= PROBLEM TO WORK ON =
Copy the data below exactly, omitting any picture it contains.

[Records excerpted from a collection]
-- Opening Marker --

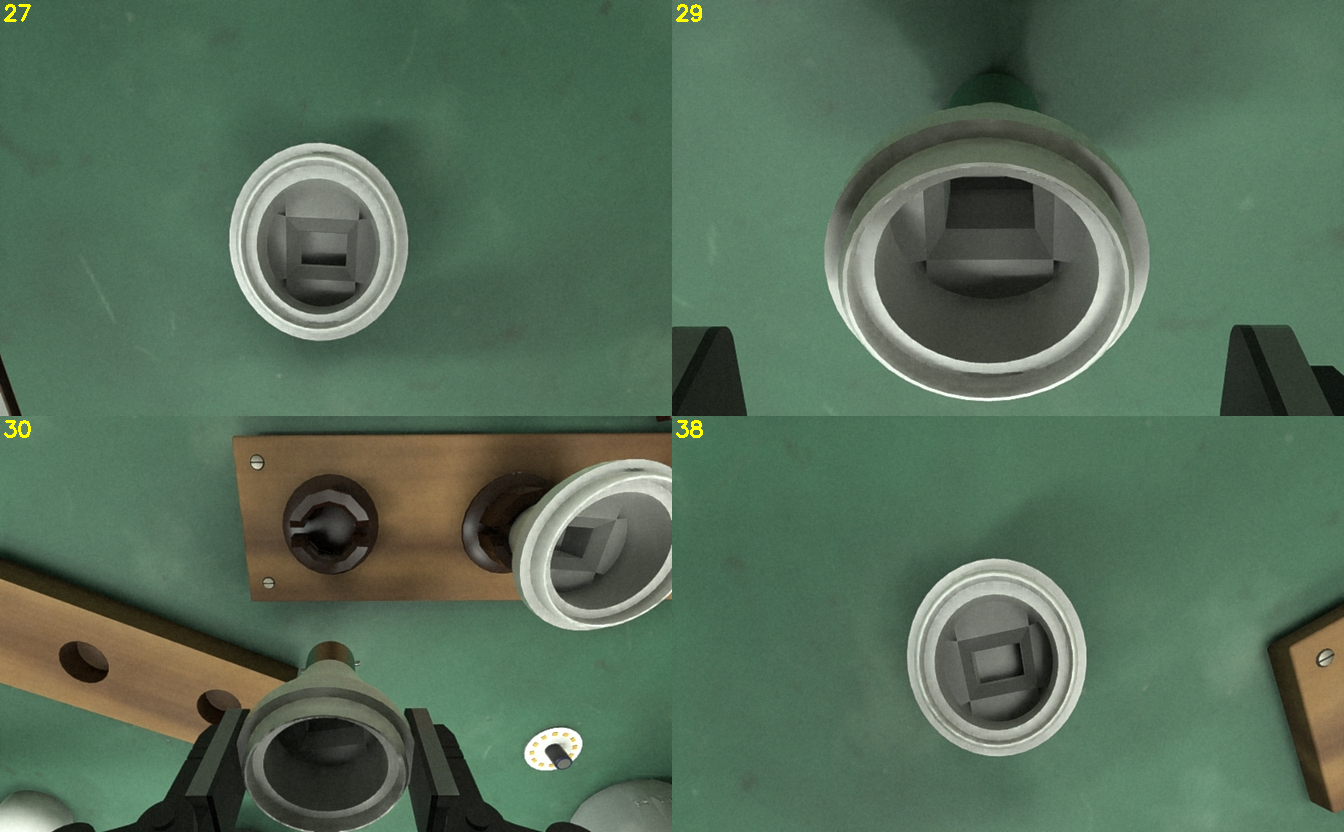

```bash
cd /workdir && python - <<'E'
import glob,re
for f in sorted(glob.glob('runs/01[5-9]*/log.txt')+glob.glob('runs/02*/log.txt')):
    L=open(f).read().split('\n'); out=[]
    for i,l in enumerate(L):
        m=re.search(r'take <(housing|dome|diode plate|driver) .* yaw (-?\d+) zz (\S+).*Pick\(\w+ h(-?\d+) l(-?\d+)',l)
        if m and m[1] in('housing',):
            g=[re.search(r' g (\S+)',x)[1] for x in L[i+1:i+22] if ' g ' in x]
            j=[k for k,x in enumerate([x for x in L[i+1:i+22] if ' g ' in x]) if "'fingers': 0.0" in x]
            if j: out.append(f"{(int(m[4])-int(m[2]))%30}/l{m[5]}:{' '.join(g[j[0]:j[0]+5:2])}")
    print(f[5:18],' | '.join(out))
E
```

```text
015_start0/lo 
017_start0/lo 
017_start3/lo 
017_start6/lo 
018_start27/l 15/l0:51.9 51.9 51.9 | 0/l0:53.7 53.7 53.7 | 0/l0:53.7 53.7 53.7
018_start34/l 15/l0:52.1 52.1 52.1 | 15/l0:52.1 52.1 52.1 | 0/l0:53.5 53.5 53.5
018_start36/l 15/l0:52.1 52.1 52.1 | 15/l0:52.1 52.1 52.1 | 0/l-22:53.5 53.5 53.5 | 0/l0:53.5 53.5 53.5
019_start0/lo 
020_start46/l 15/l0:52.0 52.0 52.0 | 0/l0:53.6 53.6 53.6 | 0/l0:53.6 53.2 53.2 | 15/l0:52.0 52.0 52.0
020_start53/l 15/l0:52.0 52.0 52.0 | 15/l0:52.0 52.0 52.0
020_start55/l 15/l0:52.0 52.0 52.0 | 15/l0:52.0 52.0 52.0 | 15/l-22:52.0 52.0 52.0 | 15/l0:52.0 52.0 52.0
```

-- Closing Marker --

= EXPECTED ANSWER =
```bash
cd /workdir && python - <<'E'
import glob,re
for f in sorted(glob.glob('runs/01[5-9]*/log.txt')+glob.glob('runs/02*/log.txt')):
    L=open(f).read().split('\n'); out=[]
    for i,l in enumerate(L):
        m=re.search(r'take <(housing|dome|diode plate|driver) .* yaw (-?\d+) zz (\S+).*Pick\(\w+ h(-?\d+) l(-?\d+)',l)
        if m and m[1] in('housing',):
            g=[re.search(r' g (\S+)',x)[1] for x in L[i+1:i+22] if ' g ' in x]
            j=[k for k,x in enumerate([x for x in L[i+1:i+22] if ' g ' in x]) if "'fingers': 0.0" in x]
            if j: out.append(f"{(int(m[4])-int(m[2]))%30}/l{m[5]}:{' '.join(g[j[0]:j[0]+5:2])}")
    print(f[5:18],' | '.join(out))
E
```

```text
015_start0/lo 
017_start0/lo 
017_start3/lo 
017_start6/lo 
018_start27/l 15/l0:51.9 51.9 51.9 | 0/l0:53.7 53.7 53.7 | 0/l0:53.7 53.7 53.7
018_start34/l 15/l0:52.1 52.1 52.1 | 15/l0:52.1 52.1 52.1 | 0/l0:53.5 53.5 53.5
018_start36/l 15/l0:52.1 52.1 52.1 | 15/l0:52.1 52.1 52.1 | 0/l-22:53.5 53.5 53.5 | 0/l0:53.5 53.5 53.5
019_start0/lo 
020_start46/l 15/l0:52.0 52.0 52.0 | 0/l0:53.6 53.6 53.6 | 0/l0:53.6 53.2 53.2 | 15/l0:52.0 52.0 52.0
020_start53/l 15/l0:52.0 52.0 52.0 | 15/l0:52.0 52.0 52.0
020_start55/l 15/l0:52.0 52.0 52.0 | 15/l0:52.0 52.0 52.0 | 15/l-22:52.0 52.0 52.0 | 15/l0:52.0 52.0 52.0
```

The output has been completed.